For convenience, the size of the face image is adjusted to 64 × 64 in the following experiments. We randomly choose 3~10 images as training samples for every person on the experimental Yale, EYB, and CMU PIE benchmark datasets separately and the rest as the testing samples. For evaluating the performance of the proposed method, every experiment is performed 10 runs, and the Average Recognition Accuracy (ARA) is calculated as the criterion. The dimensions of the 2DLPP method are set r = c = 14, and the iteration number is set 30 for solving the projection matrices. The dimensions of the 2DDCT method are 30 × 30.

4.2.1 The Yale database

The recognition results using the face recognition method based on 2DLPP [3], 2DDCT, 2DDCT + 2DLPP [8], wavelet + Improved 2DPCA [7] and wavelet + 2DLPP [17] are computed for comparison. The experimental results are shown in Table 3. The proposed approach can recognize the face images better than other methods and has better robustness for various illuminations, facial expressions, gait and with glasses or not.

Table 3 The ARAs on the Yale database (%)

4.2.2 The CMU PIE Pose C09 database

The recognition results using the face recognition method based on 2DLPP [3], 2DDCT, 2DDCT + 2DLPP [8], wavelet + Improved 2DPCA [7] and wavelet + 2DLPP [17] are computed for comparison.
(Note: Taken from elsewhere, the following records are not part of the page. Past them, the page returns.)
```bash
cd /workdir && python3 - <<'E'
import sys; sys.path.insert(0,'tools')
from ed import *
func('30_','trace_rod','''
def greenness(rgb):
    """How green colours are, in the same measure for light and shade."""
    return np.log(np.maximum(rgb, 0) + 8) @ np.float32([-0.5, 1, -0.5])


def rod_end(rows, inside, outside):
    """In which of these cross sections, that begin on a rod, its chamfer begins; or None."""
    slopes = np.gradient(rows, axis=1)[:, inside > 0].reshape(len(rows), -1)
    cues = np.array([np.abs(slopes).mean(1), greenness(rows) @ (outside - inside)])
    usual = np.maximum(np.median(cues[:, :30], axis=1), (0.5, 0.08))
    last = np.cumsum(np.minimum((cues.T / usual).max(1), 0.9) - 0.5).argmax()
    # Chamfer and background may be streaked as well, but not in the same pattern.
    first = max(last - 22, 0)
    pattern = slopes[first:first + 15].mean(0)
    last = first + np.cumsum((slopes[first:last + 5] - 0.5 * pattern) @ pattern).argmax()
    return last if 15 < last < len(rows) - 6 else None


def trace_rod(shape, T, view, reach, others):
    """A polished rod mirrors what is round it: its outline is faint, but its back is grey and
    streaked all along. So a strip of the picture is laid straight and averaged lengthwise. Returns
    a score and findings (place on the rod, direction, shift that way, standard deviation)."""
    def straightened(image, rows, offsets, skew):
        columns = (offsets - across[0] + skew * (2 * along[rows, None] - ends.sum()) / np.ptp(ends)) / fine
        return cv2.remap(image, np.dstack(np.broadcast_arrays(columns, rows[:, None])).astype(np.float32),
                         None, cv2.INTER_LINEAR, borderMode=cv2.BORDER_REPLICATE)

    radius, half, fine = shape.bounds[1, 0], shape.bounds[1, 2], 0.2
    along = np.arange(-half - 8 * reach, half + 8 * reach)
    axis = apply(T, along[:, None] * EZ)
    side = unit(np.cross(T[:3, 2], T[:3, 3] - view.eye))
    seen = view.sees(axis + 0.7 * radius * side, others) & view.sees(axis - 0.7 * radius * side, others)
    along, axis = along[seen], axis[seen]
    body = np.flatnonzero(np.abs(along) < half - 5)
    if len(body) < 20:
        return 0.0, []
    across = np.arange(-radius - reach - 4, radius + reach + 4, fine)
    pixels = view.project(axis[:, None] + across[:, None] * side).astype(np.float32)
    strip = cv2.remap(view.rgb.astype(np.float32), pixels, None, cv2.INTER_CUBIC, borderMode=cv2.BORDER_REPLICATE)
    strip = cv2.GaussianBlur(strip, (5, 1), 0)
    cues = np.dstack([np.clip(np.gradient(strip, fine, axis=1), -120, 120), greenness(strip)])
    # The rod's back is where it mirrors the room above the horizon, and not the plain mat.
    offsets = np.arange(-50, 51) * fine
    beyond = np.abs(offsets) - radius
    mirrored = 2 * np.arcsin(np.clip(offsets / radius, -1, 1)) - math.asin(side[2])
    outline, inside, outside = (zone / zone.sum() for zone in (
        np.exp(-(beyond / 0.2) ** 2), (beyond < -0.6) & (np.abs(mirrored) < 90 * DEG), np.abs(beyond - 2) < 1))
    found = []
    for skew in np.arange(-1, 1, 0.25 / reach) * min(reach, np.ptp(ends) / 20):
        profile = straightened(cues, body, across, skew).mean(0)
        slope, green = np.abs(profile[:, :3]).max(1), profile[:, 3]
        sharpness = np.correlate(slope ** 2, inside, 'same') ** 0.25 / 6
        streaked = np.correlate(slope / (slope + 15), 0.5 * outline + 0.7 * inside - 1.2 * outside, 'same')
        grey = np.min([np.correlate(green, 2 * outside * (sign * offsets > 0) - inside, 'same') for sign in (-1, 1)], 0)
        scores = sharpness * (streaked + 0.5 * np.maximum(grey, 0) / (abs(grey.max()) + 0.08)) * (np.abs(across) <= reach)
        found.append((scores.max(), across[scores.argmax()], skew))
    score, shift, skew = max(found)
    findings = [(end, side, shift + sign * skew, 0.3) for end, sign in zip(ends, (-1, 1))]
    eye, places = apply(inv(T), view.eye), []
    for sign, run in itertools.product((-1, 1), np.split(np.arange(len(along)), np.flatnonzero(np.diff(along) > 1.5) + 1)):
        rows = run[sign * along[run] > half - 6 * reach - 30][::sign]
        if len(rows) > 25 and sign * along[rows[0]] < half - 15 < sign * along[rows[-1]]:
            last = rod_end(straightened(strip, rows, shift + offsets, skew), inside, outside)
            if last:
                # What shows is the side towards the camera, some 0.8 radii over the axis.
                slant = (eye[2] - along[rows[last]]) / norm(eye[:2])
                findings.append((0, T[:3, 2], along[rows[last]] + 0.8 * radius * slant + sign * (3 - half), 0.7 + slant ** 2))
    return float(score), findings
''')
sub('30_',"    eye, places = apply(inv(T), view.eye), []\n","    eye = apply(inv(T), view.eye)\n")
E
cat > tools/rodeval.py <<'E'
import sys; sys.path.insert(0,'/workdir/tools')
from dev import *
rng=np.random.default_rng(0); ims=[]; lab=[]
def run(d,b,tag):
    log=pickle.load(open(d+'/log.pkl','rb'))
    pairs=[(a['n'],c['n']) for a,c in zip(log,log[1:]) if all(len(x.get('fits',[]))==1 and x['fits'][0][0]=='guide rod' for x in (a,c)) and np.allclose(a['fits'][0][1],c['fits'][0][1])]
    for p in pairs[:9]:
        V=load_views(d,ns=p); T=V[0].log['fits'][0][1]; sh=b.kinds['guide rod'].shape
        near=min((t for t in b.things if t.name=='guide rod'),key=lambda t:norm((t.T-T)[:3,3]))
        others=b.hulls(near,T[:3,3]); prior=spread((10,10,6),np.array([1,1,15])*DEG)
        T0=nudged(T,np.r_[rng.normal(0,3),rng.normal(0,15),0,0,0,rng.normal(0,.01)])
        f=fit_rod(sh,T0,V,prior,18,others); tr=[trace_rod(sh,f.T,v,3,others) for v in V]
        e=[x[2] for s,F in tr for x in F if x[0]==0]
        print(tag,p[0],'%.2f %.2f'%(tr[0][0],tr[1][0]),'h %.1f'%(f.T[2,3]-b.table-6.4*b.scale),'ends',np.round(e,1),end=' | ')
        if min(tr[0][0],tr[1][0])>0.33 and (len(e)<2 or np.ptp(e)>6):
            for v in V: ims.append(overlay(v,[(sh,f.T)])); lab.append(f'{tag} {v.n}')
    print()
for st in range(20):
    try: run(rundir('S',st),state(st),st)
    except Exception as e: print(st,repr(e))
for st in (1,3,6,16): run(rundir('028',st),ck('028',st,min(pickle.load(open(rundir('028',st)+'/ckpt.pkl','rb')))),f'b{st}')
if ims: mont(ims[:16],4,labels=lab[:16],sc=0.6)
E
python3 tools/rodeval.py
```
The experimental results are shown in Table 4. The proposed approach can recognize the face images better than other methods and has better robustness for various illuminations, facial expressions.

Table 4 The ARAs on the CMU PIE Pose C09 database (%)

4.2.3 The EYB database

The recognition results using the face recognition method based on 2DLPP [3], 2DDCT, 2DDCT + 2DLPP [8], wavelet + Improved 2DPCA [7], wavelet + 2DLDA, wavelet + 2DLPP [17] and multi-wavelet and sparse (MLL + sparse) [22] are computed to compare, where the GHM multi-wavelet and approximation order prefilter are selected in this paper. The experimental results are shown in Table 5. The proposed approach can recognize the face images more effective than other methods and has better robustness for various illuminations, facial expressions.

Table 5 The ARAs on the EYB database (%)

According to Tables 1, 2, 3, 4 and 5 and Figs. 5, 6, 8, 9, 11 and 12, it is proved that the proposed face recognition method based on LBP + 2DLPP in this paper has better recognition results than the DLPP, 2DDCT, 2DDCT + 2DLPP, wavelet + Improved 2DPCA, wavelet + 2DLPP and MLL + sparse methods and has better robustness for various illumination, facial expressions and shields, especially for the small number of training samples. In addition, an effective 2DLPP dimension selection method is given by experiments, which proves the proposed method can effectively decrease the feature dimension.

5 Conclusions

In this paper, an approach to face recognition is proposed by using LBP and 2DLPP, in which LBP enhances the face image detailed features and 2DLPP preserves not only the effective information of a face image with less dimensions, but also the space structure information of a face image. The experimental results on the Yale dataset, the EYB dataset and the CMU PIE C09 dataset show that the proposed methods can effectively achieve better recognition results and has higher robustness than the face recognition methods based on 2DLPP, 2DDCT, 2DDCT + 2DLPP and wavelet + I2DPCA and wavelet + 2DLPP. However the proposed method cannot obtain a high recognition rate for the database with different poses, so our next work is to study the relative method to solve it.